Israel has done more for everyone in the world than most people can begin to imagine. It would be hard to find a person who has not been touched by Israel’s labor and industry, Israel’s talent, Israel’s now nearly 60-year-long voyage of discovery.
• You want to know why dates don’t cost a fortune? Date palms have grown in the Middle East since before Moses walked the
earth. The average tree is about 18 -20 feet tall and yields about 38 pounds of dates a year. Israeli trees now yield about 400 pounds of dates a year and are short enough to be harvested from the ground or a short ladder.
• The scientific technology employed by NASA to beam video images from its Mars land-rover back to Earth was developed by two Israelis.
• An Israeli company designed a special parachute that will allow people to jump from high-rise buildings in case of emergency.
• An Israeli group of scientists from the Israel Institute of Technology developed methods to improve the efficiency of solar-hydrogen, non-polluting powered cars.
• “60 Minutes” focused on Hadassah Hospital in Jerusalem where medical staff—both Jewish and Arab—work together to save Jewish and Arab lives.
• Israeli scientists developed the first fully computerized, no-radiation diagnostic instrumentation for breast cancer.
• An Israeli company developed a computerized system for ensuring proper administration of medications, thus removing human error from medical treatment. Every year in U.S. hospitals, 7,000 patients die from treatment mistakes.
• Researchers in Israel developed a new device that directly helps the heart pump blood, an innovation with the potential to save lives among those with heart disease. The new device is synchronized with a camera that helps doctors diagnose a heart's mechanical operations through a sophisticated system of sensors.
• Archaeologists in Israel and from all over the world have discovered and recovered amazing artifacts long neglected or desecrated by others who occupied the area.
• Israelis have developed very advanced hydrology technology that allows crops to grow in the most arid conditions. Israel has shared this technology with other peoples, including the Hopi Indians.
• The X-Hawk rotorless helicopter, the first helicopter to have the capability to move in tight spaces, is now in development in Israel.
• The cell phone was developed in Israel by Israelis working in the Israeli branch of Motorola, which has its largest development center in Israel.

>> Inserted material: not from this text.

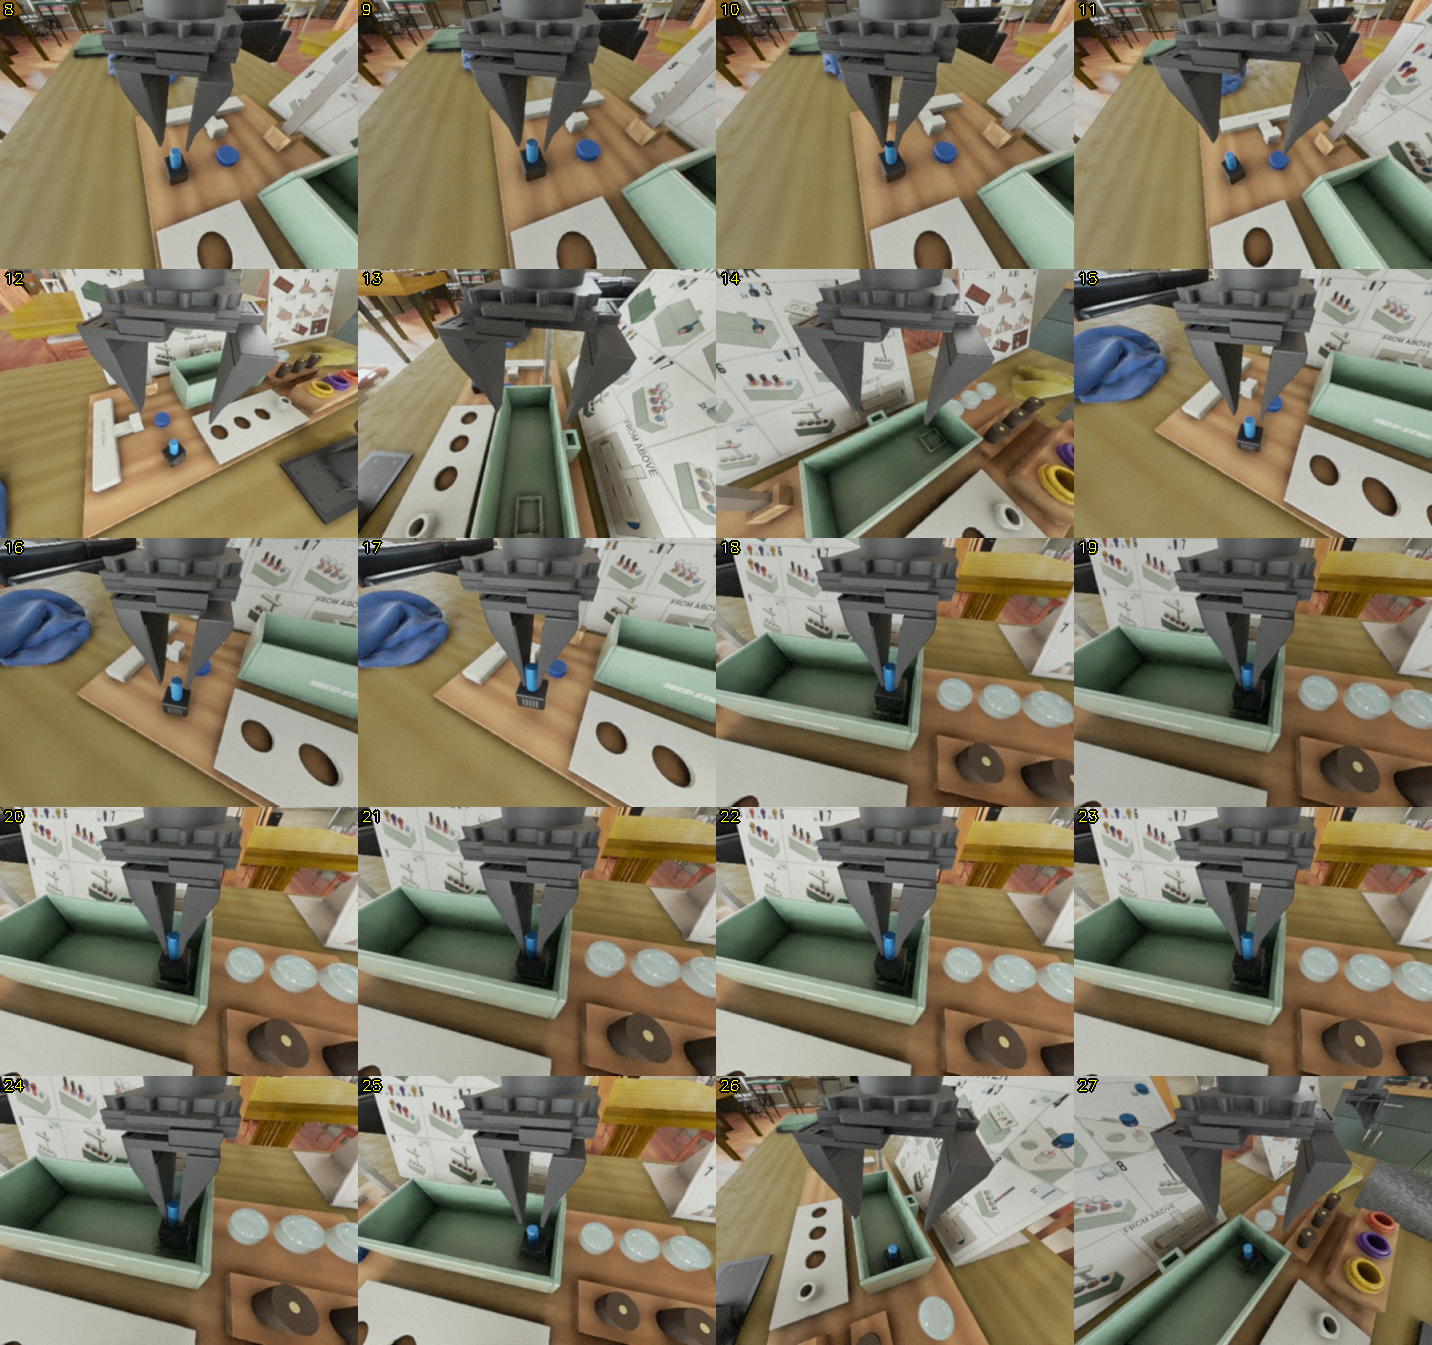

• Most of the Windows NT and XP operating systems were developed by Microsoft-Israel. The Pentium MMX chip technology was designed in Israel at Intel.
• Voice mail technology was also developed in Israel. The technology for the AOL Instant Messenger was developed in 1996 by four young Israelis.
• In 1984 and 1991, Israel airlifted a total of 22,000 Ethiopian Jews (Operation Solomon) at risk in Ethiopia, to safety in Israel.
• When the U. S. Embassy in Nairobi, Kenya was bombed in 1998, Israeli rescue teams were on the scene within a day — and saved three victims from the rubble.
There is much more that Israel has given to the world. An easy way to learn what those are is to Google “Israel accomplishments” or “Israel achievements” on the Internet.